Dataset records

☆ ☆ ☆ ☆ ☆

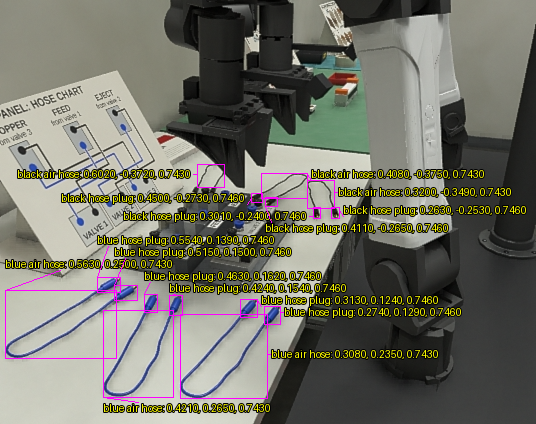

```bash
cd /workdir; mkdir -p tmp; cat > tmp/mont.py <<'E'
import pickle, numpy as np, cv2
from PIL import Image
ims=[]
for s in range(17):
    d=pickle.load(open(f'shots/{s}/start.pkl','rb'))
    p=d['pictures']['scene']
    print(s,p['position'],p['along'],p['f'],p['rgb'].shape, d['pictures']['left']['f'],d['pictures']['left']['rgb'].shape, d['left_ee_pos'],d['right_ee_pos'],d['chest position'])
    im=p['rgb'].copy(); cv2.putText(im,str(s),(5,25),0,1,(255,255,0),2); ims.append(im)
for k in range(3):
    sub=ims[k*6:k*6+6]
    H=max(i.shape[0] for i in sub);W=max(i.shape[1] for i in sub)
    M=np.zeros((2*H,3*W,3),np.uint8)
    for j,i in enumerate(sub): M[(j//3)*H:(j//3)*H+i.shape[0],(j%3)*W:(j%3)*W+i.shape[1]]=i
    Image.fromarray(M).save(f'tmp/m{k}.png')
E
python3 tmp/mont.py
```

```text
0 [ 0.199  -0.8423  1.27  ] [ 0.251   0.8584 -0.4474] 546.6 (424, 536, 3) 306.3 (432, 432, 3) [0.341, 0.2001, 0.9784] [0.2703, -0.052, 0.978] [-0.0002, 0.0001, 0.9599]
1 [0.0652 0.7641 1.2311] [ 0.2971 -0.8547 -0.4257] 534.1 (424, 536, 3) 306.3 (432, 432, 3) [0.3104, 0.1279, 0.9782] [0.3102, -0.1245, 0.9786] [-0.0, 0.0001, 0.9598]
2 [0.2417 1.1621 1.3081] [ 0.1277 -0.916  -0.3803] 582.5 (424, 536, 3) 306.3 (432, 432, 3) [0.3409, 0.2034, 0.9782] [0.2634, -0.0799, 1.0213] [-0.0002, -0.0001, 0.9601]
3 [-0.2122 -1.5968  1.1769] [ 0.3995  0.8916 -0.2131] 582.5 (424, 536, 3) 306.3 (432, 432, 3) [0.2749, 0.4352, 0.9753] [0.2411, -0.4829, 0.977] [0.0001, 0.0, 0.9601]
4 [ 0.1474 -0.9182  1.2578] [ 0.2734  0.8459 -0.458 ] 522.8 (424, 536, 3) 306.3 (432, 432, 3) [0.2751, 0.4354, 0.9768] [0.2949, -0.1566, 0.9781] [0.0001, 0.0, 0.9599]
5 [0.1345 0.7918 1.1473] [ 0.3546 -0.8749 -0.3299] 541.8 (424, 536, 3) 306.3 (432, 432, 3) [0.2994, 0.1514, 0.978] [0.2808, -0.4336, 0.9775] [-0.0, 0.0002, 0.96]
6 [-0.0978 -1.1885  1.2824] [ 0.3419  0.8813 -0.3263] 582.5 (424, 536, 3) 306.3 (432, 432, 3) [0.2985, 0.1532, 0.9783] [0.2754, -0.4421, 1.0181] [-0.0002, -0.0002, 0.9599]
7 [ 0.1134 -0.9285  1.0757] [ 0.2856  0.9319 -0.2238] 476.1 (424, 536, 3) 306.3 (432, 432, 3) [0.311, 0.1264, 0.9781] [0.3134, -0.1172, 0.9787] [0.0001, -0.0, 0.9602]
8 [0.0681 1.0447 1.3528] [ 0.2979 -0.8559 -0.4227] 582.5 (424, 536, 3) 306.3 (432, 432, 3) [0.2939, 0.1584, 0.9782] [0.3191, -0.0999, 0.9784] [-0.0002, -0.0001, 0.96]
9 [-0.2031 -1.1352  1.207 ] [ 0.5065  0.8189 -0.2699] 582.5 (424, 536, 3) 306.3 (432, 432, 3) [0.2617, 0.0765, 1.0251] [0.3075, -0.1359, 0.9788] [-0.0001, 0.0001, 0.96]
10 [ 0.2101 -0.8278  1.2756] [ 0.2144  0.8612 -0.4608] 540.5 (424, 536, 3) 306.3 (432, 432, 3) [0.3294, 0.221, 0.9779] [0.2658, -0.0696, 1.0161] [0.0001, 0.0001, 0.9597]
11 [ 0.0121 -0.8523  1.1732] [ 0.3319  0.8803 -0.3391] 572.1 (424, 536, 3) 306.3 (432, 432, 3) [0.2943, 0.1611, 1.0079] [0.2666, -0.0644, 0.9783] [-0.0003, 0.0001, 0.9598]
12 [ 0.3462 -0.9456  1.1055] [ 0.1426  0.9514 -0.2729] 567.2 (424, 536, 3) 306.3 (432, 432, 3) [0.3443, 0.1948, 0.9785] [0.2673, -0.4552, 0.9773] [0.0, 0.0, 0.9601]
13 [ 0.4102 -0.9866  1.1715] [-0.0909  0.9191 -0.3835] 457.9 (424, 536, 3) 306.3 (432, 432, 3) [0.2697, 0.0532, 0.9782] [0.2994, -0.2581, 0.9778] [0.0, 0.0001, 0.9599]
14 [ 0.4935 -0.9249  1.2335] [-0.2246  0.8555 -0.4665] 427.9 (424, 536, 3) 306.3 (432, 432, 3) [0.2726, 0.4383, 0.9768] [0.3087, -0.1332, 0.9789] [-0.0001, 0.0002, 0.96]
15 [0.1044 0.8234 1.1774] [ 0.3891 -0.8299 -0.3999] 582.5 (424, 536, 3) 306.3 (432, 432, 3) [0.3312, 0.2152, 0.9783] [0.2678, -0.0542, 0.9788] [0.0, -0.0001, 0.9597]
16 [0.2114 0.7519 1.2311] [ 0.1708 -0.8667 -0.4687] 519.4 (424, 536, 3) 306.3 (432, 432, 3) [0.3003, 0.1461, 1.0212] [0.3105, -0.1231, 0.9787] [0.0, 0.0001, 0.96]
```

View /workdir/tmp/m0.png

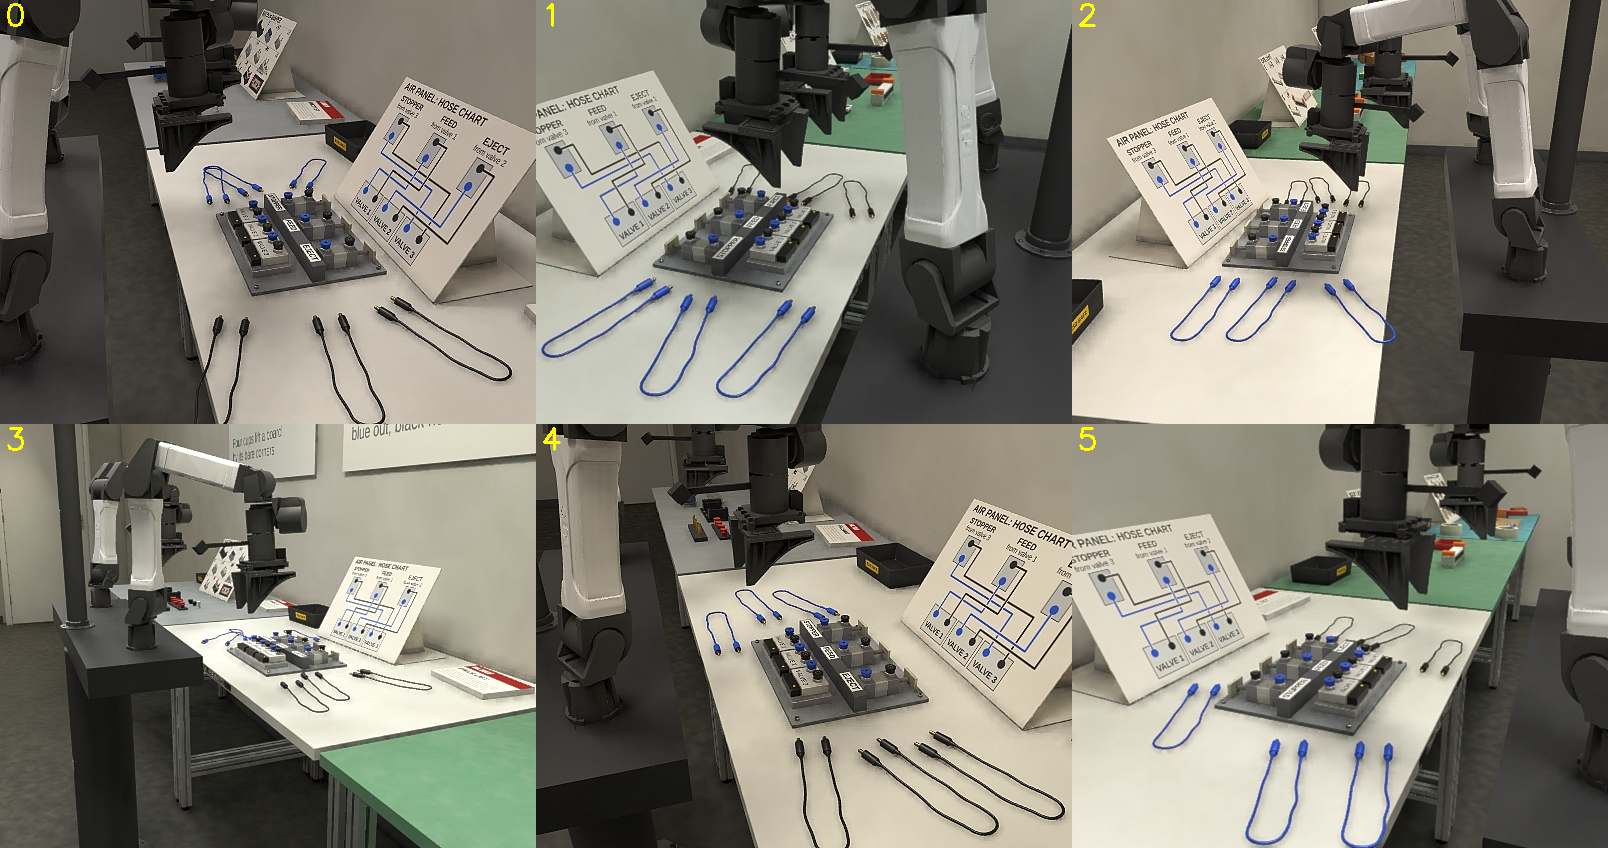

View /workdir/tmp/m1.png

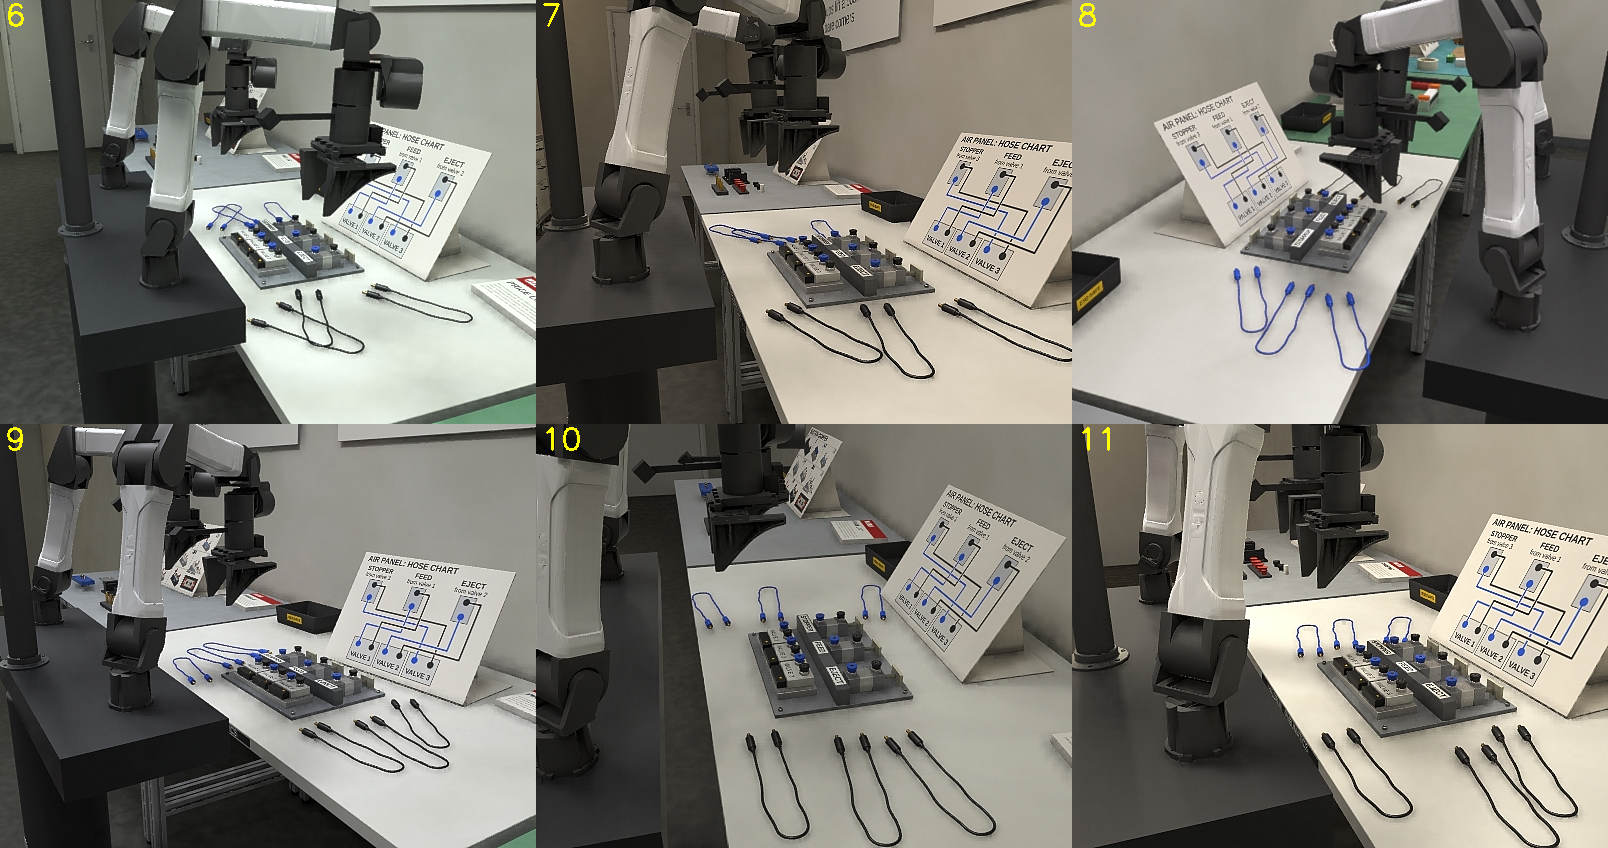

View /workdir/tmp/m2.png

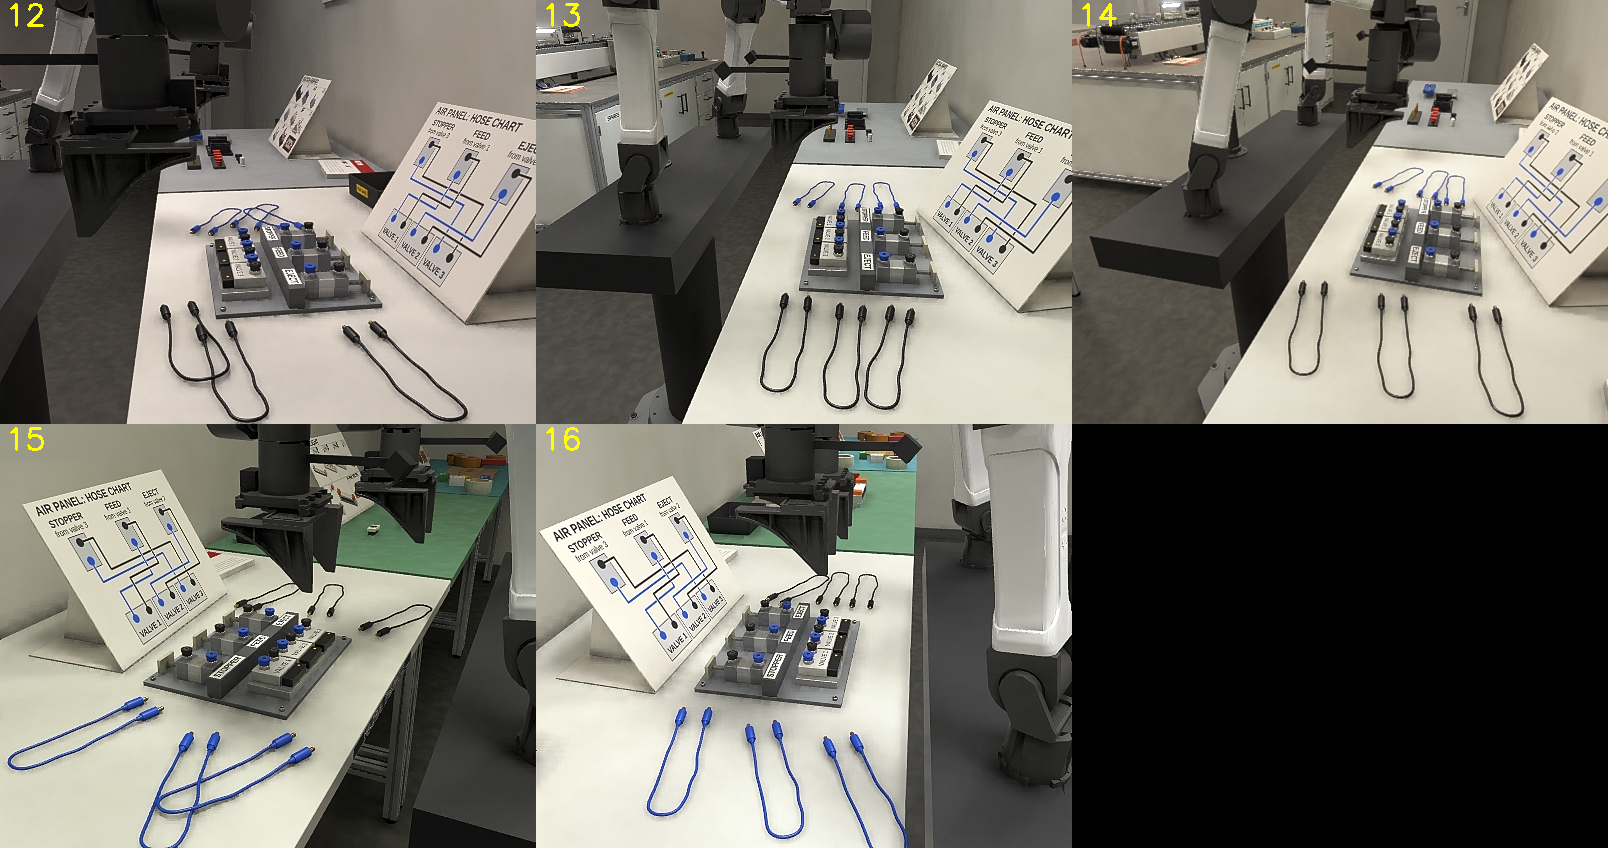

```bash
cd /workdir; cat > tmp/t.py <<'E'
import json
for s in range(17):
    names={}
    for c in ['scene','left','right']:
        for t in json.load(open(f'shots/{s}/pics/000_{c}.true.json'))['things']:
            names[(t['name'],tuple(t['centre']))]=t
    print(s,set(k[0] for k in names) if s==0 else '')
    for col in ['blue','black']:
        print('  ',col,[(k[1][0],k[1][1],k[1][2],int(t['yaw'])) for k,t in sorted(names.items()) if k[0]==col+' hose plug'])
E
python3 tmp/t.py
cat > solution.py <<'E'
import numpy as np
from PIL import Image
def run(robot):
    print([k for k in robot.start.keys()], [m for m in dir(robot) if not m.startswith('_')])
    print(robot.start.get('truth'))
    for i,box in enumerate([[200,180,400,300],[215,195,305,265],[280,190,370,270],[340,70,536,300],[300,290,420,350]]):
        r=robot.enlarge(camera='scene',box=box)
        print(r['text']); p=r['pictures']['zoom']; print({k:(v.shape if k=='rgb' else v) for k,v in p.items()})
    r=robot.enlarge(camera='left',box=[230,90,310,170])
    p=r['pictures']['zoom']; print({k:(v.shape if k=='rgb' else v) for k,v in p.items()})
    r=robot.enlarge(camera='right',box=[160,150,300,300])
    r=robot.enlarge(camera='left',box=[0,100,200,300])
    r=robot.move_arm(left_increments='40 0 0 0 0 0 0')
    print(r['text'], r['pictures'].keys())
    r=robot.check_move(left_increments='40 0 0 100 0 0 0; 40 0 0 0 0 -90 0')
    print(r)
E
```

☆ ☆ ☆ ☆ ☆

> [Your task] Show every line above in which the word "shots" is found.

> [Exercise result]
    d=pickle.load(open(f'shots/{s}/start.pkl','rb'))
        for t in json.load(open(f'shots/{s}/pics/000_{c}.true.json'))['things']:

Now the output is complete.